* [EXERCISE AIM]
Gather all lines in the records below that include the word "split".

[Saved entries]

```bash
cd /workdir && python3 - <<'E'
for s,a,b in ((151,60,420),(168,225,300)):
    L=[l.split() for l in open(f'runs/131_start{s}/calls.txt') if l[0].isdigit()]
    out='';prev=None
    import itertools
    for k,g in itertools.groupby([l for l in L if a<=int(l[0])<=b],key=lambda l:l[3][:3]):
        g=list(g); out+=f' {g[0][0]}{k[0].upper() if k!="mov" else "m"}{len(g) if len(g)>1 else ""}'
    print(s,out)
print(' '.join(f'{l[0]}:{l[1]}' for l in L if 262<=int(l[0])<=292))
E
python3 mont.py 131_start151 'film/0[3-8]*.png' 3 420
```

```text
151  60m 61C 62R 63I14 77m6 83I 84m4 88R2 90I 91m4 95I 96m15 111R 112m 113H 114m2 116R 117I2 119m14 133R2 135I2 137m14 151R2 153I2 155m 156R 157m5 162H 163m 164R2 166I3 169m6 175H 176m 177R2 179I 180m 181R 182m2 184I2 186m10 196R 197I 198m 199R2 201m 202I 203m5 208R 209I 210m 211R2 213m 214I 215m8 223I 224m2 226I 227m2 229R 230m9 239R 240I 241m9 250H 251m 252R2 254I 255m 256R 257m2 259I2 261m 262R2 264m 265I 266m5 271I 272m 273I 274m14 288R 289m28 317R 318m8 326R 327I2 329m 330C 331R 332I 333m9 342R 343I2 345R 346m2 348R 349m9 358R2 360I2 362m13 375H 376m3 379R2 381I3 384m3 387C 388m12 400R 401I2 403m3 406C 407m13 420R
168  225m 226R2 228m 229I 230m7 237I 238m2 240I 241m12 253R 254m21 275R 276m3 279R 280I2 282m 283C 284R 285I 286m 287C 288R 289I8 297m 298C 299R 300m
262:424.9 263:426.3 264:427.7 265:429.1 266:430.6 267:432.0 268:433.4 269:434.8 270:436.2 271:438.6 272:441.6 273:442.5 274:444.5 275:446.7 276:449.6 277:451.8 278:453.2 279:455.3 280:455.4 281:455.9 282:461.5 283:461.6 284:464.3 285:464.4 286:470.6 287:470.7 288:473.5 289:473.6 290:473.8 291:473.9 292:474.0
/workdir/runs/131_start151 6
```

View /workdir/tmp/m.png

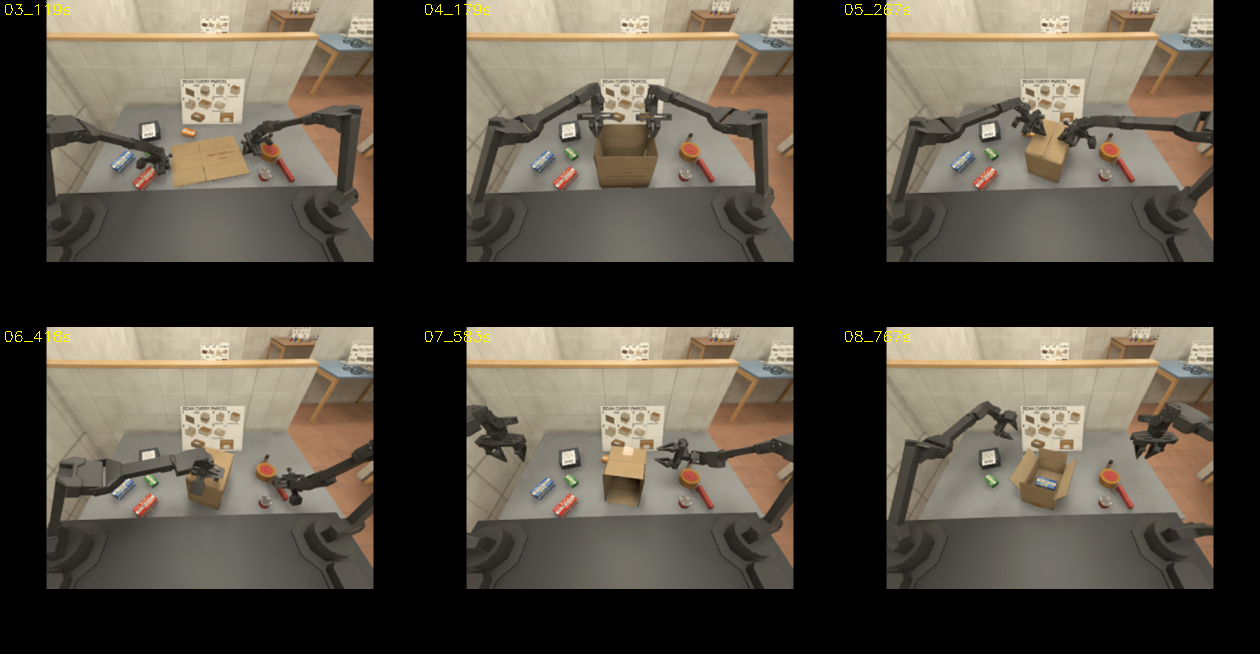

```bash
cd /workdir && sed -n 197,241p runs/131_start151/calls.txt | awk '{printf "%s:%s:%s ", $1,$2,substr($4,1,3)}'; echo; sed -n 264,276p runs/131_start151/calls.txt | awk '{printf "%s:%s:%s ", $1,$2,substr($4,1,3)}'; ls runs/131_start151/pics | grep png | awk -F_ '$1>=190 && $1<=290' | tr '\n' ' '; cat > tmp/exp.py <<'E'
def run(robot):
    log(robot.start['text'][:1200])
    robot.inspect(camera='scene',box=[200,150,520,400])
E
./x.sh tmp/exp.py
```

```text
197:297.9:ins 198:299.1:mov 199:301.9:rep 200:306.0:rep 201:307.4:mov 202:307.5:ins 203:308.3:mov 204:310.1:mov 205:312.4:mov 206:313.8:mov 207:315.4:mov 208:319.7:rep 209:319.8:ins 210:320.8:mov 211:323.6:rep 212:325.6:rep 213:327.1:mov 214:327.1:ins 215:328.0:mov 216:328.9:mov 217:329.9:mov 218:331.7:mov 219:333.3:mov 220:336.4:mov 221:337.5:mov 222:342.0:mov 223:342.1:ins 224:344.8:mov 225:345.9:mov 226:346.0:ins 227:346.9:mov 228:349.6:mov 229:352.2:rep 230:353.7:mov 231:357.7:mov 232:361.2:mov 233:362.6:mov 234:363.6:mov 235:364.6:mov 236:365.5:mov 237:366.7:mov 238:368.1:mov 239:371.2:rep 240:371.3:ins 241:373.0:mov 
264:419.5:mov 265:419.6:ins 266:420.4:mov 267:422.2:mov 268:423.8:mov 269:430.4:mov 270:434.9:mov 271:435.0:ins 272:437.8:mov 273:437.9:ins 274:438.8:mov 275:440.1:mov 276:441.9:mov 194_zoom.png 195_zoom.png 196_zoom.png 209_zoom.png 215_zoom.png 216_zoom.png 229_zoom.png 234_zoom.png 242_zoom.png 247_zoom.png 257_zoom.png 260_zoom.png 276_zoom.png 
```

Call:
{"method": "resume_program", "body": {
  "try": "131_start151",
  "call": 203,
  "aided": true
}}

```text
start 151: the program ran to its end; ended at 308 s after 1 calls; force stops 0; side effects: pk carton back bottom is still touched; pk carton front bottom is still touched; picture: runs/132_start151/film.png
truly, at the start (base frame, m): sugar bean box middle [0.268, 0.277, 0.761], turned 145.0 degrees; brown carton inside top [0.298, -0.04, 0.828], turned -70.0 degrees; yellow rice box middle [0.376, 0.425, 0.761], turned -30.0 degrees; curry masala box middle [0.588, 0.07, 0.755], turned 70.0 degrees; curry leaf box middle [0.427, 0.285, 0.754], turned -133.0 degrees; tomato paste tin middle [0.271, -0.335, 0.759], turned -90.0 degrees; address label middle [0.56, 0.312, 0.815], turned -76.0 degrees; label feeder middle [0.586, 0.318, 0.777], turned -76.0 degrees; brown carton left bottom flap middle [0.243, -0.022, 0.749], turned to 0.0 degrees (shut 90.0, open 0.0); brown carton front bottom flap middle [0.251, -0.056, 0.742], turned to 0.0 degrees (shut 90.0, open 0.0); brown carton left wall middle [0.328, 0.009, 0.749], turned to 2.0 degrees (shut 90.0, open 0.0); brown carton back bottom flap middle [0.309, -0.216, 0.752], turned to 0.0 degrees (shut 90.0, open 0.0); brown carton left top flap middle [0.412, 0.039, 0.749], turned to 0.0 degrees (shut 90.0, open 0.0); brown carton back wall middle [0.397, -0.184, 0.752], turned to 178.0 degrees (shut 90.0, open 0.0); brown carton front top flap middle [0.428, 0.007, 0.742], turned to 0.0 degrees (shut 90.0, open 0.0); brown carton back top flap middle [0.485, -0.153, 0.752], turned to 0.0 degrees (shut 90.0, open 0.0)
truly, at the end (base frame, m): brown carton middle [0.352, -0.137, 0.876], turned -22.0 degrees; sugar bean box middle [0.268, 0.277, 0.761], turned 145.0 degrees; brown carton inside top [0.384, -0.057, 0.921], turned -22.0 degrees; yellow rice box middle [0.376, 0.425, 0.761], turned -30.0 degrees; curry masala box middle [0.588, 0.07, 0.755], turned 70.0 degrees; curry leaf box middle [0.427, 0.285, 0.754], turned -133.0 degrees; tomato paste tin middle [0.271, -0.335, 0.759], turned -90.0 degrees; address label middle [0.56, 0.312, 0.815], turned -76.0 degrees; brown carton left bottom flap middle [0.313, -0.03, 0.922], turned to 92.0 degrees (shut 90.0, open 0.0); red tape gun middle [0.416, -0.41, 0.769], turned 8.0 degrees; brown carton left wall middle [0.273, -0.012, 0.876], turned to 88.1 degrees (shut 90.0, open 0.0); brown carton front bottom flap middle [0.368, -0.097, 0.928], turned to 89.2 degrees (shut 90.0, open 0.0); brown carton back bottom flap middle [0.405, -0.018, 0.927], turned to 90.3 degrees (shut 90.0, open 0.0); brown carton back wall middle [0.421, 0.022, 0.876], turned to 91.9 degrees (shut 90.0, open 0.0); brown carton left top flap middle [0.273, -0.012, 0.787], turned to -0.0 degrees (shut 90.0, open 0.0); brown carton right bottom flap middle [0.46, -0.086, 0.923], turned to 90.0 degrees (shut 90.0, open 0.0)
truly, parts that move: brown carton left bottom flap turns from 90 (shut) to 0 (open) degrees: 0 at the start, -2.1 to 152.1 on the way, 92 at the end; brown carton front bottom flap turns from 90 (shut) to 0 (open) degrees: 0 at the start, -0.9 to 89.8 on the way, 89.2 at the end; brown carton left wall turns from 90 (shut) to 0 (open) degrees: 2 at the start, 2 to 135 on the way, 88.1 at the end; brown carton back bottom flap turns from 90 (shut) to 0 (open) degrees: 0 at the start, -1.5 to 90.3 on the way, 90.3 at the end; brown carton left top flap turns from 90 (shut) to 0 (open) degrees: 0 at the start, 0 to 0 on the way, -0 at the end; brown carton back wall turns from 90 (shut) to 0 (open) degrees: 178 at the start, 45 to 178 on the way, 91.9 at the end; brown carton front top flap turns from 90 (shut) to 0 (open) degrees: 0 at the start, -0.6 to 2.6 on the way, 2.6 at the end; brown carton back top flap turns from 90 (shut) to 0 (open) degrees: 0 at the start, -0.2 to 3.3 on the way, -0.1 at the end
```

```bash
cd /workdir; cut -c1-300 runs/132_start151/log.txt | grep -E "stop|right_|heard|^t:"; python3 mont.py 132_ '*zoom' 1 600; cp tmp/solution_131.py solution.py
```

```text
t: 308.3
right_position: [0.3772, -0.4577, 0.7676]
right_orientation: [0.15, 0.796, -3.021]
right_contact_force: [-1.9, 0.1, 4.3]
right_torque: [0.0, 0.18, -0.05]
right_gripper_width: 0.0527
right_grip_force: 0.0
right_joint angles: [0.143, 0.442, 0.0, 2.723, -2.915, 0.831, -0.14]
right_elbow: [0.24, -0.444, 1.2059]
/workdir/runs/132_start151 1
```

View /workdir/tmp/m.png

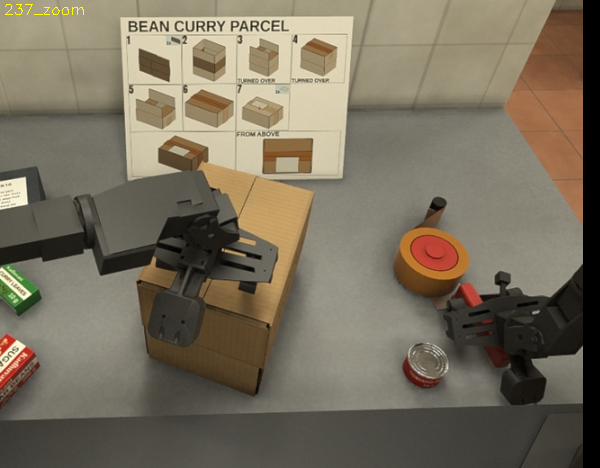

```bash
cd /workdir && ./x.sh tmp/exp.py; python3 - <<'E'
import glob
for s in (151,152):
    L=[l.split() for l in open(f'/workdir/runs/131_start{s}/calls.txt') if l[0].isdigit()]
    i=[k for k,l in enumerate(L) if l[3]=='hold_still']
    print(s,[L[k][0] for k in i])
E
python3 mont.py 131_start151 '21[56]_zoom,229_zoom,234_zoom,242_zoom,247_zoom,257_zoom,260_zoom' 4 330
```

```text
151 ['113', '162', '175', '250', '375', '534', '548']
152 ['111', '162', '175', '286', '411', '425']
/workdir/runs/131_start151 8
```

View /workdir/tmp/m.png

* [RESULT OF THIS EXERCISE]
    L=[l.split() for l in open(f'runs/131_start{s}/calls.txt') if l[0].isdigit()]
    L=[l.split() for l in open(f'/workdir/runs/131_start{s}/calls.txt') if l[0].isdigit()]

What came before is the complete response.